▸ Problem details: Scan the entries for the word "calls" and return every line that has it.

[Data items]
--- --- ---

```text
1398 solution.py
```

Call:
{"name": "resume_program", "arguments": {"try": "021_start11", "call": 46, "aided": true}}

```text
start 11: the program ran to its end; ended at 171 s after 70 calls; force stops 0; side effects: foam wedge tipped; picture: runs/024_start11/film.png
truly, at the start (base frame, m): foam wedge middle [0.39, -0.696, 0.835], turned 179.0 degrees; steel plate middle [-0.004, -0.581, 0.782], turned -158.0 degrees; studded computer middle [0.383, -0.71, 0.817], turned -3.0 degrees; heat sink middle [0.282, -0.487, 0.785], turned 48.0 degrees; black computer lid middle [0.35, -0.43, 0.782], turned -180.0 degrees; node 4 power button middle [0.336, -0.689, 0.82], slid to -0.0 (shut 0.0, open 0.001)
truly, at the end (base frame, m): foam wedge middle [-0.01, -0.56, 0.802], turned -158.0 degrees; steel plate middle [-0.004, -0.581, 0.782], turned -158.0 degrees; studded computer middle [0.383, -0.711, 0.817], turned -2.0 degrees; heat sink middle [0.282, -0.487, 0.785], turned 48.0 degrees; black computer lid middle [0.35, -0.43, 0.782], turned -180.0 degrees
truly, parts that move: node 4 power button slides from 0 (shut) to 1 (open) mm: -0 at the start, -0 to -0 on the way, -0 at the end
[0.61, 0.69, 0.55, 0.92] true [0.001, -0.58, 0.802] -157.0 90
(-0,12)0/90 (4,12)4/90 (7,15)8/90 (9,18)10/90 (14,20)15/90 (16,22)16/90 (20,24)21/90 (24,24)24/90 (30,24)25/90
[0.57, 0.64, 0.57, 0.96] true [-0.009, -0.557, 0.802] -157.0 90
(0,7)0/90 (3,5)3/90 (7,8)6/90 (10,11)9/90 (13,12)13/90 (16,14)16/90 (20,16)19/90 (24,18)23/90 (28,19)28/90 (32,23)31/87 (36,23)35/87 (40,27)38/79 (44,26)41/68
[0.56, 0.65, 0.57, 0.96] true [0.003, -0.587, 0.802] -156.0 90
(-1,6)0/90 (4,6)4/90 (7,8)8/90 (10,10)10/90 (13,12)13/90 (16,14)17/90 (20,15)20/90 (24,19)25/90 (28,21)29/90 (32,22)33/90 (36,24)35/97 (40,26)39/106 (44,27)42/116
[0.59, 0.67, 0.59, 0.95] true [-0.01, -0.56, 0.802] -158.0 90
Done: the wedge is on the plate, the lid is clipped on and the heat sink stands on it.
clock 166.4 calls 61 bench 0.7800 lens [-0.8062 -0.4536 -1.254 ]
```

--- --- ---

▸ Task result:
start 11: the program ran to its end; ended at 171 s after 70 calls; force stops 0; side effects: foam wedge tipped; picture: runs/024_start11/film.png
clock 166.4 calls 61 bench 0.7800 lens [-0.8062 -0.4536 -1.254 ]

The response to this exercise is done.